If you run a pub, bar, restaurant, hotel, shop, club or any other venue that sells or serves alcohol in England or Wales, the Licensing Act 2003 is the law that decides how, when and to whom you can sell alcohol. It also shapes what’s expected of the people behind your bar. This guide explains what the Act actually does, in language built for the people running and working in venues — not for lawyers.

What is the Licensing Act 2003?

The Licensing Act 2003 is the single law that governs the sale and supply of alcohol, regulated entertainment, and late-night refreshment across England and Wales. It is administered by local licensing authorities, usually your council, and it replaced six older licensing regimes with one combined system.
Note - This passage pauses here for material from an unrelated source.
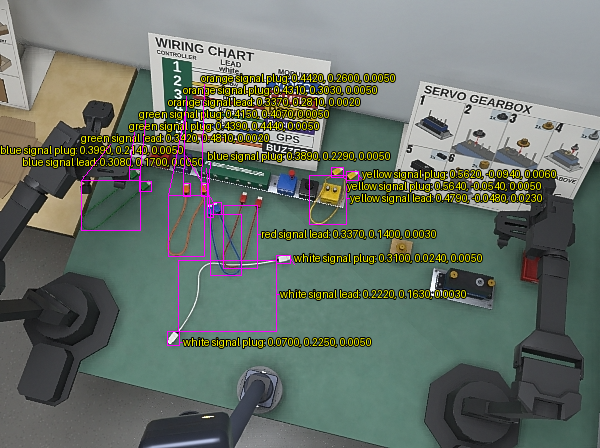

Before 2003, different activities needed different licences from different bodies. The Act pulled them together so that one premises licence can cover selling alcohol, putting on live music, and serving hot food after 11pm, all under a single framework. If your business does any of those things, it operates under this Act.

Three types of authorisation sit at the centre of it:

  • Premises licence — authorises a specific venue to carry out licensable activities.
  • Personal licence — held by an individual, allowing them to authorise the sale of alcohol.
  • Temporary Event Notice (TEN) — covers one-off events such as a beer festival or a one-night pop-up.

The four licensing objectives

Every decision made under the Licensing Act 2003 has to promote four licensing objectives. They are:

  1. The prevention of crime and disorder
  2. Public safety
  3. The prevention of public nuisance
  4. The protection of children from harm

These four objectives are the backbone of the whole system. When a council grants, refuses or reviews a licence, it weighs the application against them. When a venue gets into trouble (a licence review, a police objection, a complaint from neighbours), the conversation almost always comes back to one of these four. Understanding them is the difference between running a venue that quietly stays compliant and one that keeps ending up in front of the licensing committee.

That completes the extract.